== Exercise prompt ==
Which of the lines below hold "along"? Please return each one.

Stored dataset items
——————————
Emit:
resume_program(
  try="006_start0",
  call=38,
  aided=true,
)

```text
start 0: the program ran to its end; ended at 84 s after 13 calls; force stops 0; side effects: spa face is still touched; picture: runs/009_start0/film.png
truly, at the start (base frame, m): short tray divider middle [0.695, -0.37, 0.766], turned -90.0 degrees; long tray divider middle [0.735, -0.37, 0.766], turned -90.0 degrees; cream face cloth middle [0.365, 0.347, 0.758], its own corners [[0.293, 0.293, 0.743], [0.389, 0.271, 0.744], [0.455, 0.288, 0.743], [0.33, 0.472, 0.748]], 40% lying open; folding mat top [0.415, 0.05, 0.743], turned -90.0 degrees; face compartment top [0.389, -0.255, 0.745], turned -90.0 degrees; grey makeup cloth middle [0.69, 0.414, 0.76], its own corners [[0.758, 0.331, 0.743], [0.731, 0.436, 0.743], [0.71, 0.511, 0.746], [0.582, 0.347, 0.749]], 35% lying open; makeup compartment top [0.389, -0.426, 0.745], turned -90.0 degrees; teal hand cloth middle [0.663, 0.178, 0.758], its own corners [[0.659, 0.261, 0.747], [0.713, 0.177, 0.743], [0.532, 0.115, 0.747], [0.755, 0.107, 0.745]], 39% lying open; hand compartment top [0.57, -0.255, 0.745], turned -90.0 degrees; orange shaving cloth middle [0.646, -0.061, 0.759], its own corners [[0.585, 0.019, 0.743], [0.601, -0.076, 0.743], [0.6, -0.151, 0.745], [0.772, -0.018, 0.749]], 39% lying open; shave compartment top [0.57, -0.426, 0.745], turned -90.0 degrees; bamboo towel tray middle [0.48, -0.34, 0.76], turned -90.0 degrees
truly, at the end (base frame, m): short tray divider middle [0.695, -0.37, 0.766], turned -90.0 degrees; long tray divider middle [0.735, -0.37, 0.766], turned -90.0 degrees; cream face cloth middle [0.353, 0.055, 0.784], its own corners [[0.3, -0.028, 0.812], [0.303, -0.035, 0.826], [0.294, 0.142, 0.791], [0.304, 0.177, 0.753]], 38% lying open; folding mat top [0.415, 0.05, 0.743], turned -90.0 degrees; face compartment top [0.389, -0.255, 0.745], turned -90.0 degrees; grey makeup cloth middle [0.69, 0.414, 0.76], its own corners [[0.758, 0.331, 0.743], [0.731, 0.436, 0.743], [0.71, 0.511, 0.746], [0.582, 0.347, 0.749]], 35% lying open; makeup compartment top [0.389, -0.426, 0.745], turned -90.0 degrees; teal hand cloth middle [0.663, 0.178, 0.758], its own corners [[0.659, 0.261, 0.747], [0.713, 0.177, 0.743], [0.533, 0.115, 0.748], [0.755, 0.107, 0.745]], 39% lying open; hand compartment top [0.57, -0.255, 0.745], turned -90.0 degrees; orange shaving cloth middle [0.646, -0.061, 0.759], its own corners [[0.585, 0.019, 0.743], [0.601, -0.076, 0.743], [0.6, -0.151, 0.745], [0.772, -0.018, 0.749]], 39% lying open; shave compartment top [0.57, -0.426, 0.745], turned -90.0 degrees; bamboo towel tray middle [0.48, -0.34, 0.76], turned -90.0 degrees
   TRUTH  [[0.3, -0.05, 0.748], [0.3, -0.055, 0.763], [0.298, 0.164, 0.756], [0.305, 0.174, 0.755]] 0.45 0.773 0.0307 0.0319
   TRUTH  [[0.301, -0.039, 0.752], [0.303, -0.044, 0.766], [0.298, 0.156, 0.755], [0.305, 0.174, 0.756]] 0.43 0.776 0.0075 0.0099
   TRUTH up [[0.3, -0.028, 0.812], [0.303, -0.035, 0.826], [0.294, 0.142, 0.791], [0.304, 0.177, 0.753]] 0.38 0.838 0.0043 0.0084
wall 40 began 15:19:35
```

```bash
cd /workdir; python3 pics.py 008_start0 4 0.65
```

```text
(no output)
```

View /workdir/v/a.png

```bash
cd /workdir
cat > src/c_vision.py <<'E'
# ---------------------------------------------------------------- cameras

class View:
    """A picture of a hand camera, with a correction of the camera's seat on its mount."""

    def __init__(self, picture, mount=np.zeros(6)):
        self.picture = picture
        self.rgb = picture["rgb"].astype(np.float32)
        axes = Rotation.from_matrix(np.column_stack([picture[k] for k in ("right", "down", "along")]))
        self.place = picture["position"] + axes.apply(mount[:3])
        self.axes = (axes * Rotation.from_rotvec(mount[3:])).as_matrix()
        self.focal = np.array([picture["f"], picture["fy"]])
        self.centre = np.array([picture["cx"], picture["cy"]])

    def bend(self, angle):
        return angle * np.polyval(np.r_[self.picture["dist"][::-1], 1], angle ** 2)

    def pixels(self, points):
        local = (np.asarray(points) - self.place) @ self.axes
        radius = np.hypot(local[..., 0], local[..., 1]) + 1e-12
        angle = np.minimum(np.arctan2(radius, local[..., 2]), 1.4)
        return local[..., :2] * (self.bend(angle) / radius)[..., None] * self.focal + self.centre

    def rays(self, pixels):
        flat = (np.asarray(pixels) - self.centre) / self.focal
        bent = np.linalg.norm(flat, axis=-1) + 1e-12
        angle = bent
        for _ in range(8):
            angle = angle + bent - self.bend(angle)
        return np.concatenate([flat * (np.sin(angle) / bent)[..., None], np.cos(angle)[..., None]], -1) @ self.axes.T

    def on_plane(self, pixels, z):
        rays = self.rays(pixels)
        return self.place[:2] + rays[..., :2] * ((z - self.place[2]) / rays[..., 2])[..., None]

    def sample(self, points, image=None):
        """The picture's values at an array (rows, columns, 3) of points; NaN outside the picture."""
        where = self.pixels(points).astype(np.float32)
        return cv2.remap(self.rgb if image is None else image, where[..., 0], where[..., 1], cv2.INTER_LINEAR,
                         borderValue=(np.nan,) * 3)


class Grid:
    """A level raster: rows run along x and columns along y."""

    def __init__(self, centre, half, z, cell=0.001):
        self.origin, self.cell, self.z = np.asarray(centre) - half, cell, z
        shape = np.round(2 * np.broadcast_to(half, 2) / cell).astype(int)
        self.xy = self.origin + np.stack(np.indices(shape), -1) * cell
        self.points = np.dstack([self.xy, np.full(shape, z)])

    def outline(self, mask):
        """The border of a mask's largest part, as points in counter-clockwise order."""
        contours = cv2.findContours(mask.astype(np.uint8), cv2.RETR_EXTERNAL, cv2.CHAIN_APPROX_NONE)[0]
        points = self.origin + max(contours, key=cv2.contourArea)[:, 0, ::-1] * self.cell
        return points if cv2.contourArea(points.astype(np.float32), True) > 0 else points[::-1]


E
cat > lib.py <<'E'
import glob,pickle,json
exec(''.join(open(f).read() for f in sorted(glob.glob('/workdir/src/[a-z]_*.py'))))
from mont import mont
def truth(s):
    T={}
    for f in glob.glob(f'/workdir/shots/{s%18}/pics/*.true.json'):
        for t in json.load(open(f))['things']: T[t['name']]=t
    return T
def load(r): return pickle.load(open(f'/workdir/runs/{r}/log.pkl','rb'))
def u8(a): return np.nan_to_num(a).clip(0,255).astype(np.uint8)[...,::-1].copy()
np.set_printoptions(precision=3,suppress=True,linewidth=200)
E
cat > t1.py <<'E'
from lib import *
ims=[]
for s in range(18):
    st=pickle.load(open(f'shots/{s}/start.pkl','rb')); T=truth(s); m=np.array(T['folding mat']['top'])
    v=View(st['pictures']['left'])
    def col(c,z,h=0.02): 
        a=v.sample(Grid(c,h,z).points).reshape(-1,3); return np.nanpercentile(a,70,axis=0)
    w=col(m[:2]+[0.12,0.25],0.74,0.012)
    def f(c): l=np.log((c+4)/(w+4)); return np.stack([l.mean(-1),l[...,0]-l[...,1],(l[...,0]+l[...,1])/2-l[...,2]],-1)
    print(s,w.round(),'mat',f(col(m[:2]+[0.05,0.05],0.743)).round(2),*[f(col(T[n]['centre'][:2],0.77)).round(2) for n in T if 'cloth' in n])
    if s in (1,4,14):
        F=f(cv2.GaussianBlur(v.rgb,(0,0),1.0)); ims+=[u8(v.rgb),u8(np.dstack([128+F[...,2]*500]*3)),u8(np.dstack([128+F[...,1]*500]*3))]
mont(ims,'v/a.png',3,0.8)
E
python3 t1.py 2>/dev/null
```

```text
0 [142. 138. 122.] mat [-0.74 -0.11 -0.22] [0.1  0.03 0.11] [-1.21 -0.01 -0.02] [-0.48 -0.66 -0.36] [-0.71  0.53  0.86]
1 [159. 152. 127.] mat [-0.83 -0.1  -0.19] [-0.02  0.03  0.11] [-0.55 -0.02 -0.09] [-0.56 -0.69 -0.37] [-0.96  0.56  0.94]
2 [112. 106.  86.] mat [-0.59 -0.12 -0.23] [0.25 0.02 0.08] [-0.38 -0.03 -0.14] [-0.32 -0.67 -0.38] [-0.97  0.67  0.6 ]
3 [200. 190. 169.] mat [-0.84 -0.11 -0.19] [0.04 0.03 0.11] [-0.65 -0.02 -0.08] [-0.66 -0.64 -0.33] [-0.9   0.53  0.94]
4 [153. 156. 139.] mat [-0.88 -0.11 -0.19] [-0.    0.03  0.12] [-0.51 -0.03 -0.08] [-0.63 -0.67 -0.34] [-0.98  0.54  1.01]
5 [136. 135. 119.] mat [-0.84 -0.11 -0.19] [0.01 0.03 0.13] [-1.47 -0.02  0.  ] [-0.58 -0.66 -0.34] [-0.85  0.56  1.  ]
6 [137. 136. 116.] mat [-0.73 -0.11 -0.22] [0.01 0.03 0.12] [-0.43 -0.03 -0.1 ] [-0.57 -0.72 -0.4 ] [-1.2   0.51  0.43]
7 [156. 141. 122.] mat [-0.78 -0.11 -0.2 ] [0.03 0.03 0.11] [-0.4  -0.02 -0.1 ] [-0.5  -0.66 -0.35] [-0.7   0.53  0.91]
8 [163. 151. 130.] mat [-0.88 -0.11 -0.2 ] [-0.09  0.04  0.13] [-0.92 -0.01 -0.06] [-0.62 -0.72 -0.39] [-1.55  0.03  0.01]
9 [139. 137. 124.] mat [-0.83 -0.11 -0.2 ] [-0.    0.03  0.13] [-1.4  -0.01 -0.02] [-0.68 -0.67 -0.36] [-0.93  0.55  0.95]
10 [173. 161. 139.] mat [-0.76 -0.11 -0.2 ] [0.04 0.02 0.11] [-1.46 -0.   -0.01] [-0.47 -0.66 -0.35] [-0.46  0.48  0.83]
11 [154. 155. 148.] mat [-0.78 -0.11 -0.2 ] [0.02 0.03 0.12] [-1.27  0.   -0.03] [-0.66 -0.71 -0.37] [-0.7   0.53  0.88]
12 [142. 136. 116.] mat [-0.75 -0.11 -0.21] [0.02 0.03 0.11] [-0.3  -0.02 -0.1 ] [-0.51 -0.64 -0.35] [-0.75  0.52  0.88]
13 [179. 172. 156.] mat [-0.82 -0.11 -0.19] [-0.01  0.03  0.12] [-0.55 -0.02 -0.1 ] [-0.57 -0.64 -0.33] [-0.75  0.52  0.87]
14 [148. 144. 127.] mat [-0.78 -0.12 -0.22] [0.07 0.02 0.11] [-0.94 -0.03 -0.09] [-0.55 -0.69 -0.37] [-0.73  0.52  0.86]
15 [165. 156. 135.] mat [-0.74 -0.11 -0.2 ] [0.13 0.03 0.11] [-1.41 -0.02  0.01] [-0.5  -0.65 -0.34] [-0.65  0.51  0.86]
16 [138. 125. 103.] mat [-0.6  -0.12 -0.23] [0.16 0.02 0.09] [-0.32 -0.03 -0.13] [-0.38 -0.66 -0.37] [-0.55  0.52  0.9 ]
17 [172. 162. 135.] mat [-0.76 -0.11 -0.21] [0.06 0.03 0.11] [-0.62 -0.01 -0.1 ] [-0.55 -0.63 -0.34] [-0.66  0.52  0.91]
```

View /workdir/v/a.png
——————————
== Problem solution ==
        axes = Rotation.from_matrix(np.column_stack([picture[k] for k in ("right", "down", "along")]))
    """A level raster: rows run along x and columns along y."""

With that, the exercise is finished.